The Embroideress was a quarterly magazine published by the London-based embroidery thread manufacturer Pearsall and Company and the Old Bleach Linen Company of Ireland, starting in 1922 and continuing until 1939. Issues contained a variety of types of material, including current designs, information on embroidery from different countries, articles about historical textiles or collections, and different embroidery techniques. Most illustrations were black and white, but plates were printed in color. The Embroideress also reviewed current embroidery exhibits and books on the topic. It cost 1 shilling per copy, and could be obtained by subscription. Collections of articles from spans of issues ("parts") were also published, edited by Mrs. J. D. Rolleston. For example, volume two of the collected articles was published in 1925, and included material from parts 9 to 16.

The Embroideress published articles by a new generation of embroidery teachers who were leading the way in adding modernity and personal creativity in stitching.

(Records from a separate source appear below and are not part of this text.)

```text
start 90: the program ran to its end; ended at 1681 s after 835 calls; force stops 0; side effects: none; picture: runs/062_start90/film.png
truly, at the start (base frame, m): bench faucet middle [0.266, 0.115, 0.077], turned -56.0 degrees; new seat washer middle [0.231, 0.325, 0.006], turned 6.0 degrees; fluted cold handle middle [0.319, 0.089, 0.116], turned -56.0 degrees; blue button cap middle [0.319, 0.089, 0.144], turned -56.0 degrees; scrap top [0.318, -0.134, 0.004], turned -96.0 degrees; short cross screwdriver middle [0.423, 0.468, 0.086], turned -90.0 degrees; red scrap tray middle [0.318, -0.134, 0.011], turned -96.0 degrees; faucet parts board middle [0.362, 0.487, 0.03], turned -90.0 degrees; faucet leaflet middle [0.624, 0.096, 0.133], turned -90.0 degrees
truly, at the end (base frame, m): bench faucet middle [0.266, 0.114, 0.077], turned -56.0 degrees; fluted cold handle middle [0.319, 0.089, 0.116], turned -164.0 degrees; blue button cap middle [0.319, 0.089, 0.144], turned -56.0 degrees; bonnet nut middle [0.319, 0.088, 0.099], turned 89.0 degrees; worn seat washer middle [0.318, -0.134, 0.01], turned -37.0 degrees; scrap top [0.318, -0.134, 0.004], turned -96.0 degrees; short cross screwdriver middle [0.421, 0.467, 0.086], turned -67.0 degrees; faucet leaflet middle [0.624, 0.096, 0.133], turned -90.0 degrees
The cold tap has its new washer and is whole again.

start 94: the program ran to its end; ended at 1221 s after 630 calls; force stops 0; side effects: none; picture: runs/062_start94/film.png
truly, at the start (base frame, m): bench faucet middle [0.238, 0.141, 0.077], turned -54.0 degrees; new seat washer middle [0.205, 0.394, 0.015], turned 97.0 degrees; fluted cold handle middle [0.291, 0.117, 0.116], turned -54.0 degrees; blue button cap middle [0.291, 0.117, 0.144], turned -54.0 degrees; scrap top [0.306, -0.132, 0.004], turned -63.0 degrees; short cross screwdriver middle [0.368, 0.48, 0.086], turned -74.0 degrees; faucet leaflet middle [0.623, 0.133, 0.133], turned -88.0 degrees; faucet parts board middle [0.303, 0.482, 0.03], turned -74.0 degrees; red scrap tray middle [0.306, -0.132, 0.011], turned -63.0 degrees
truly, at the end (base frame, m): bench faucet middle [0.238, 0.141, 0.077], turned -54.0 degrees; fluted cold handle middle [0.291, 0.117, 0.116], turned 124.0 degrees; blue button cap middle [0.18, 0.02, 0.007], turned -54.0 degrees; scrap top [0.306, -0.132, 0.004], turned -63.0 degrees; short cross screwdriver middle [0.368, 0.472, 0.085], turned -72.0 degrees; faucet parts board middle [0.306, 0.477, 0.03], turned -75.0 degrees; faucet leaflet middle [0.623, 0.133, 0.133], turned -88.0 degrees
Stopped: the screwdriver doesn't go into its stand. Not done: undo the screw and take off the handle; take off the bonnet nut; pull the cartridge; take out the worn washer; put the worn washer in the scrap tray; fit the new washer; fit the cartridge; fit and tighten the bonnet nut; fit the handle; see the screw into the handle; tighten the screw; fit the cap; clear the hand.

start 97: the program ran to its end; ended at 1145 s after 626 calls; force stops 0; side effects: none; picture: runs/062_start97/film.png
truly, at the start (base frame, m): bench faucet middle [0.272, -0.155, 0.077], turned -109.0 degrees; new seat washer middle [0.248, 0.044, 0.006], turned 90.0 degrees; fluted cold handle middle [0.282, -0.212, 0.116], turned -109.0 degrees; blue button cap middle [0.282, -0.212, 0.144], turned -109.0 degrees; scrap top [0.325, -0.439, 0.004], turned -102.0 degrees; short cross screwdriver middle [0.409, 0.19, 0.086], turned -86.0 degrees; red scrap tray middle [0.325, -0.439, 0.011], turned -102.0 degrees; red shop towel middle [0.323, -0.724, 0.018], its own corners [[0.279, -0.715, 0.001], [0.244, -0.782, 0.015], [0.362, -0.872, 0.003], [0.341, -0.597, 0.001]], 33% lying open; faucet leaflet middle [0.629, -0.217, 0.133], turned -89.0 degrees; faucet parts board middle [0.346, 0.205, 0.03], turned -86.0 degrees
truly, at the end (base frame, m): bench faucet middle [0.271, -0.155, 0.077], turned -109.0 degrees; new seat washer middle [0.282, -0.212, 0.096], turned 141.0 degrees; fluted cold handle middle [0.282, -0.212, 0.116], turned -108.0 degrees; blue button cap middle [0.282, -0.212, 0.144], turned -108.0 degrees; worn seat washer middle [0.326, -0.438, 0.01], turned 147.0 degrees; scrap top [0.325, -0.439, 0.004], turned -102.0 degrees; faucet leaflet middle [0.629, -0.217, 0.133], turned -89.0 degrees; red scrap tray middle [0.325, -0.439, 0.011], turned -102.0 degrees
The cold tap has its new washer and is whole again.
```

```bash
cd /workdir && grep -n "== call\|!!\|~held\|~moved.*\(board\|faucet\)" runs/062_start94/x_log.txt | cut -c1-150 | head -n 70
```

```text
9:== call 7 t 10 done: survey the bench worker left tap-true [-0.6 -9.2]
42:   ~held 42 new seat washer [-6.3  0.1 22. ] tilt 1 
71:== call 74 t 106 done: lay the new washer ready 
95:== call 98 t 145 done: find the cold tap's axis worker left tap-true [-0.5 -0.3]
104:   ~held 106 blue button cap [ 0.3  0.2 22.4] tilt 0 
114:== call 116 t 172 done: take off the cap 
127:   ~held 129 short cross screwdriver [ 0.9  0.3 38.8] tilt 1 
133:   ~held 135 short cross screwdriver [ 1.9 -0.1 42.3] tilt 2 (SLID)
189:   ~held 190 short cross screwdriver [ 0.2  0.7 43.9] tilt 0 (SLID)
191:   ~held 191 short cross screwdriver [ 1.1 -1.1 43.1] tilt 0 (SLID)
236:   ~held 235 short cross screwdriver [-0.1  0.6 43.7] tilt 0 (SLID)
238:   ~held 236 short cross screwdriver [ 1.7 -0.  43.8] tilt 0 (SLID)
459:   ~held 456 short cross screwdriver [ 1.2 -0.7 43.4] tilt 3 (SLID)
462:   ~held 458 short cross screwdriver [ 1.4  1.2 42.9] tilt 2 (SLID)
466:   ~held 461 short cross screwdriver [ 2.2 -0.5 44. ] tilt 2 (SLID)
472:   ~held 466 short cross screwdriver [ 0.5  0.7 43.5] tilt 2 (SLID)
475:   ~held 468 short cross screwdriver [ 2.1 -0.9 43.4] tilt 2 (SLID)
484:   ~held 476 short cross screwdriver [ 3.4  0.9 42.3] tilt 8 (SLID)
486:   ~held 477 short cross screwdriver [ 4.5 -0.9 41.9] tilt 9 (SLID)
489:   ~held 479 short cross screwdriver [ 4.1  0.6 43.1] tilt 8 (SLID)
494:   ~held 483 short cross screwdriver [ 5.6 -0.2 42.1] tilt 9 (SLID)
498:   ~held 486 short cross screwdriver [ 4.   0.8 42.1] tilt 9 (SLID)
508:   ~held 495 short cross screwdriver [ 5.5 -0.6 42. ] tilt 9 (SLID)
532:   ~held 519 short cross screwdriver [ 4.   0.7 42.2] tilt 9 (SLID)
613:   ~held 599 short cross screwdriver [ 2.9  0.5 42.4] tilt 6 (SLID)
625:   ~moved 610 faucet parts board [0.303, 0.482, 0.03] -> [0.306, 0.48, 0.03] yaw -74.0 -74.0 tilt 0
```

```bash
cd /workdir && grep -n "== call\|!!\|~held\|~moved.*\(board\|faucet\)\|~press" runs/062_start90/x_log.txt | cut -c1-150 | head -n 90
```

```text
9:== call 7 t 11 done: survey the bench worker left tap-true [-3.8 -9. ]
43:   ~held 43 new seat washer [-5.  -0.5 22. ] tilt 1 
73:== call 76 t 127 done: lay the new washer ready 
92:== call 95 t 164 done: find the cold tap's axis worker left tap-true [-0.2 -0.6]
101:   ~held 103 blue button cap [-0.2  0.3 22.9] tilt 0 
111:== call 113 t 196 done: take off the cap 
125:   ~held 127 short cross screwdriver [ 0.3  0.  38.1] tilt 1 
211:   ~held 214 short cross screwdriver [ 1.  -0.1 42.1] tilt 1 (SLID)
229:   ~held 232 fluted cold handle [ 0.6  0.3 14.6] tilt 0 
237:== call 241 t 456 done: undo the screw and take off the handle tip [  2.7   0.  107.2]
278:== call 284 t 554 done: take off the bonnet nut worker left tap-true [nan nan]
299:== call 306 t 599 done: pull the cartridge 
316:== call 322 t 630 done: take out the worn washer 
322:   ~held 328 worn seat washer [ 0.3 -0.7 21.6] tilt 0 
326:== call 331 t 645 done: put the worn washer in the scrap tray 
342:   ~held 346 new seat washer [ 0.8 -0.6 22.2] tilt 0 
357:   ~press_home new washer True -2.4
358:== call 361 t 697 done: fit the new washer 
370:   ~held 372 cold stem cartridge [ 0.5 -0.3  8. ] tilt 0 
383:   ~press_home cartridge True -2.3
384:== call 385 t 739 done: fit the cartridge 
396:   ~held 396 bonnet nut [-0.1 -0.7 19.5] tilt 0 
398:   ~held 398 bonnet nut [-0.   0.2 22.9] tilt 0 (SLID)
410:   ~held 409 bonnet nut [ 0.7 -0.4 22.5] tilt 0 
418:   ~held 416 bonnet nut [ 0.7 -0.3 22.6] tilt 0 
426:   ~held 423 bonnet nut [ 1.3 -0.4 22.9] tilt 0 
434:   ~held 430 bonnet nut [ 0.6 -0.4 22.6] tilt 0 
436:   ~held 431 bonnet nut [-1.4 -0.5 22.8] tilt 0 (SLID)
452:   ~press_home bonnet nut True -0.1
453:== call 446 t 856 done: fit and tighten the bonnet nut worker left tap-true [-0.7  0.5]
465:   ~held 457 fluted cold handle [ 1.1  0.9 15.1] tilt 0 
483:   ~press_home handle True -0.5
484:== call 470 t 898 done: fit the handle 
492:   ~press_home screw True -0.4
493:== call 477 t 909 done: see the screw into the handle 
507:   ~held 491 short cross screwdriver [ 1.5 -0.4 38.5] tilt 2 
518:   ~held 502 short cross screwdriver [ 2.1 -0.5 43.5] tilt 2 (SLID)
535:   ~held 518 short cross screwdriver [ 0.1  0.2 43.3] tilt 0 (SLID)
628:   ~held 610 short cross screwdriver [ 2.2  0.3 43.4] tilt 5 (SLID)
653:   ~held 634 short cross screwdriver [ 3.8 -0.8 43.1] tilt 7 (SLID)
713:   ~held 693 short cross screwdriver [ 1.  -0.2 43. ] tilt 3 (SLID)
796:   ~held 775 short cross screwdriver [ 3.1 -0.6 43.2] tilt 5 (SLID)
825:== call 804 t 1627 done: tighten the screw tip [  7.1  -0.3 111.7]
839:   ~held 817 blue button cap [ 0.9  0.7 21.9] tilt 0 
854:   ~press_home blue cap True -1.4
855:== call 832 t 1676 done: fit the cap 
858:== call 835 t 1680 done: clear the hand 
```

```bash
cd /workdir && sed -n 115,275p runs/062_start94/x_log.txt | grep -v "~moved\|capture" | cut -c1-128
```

The noted author of embroidery books Louisa Pesel was a contributor to the magazine. In issue number 9, 1924, she provided this advice: "Colour or stitchery, which is to be the more predominant? ...[W]ith elaborate technique, simple colouring or monochrome should be used, but if the colouring was polychrome the greatest simplicity and uniformity of stitch was necessary." Margaret Foster, who originated Wessex stitchery, had an article in The Embroideress issue number 50, 1934, in which she provided instructions for this technique. The noted needlewoman Ann Macbeth also had articles published in the magazine.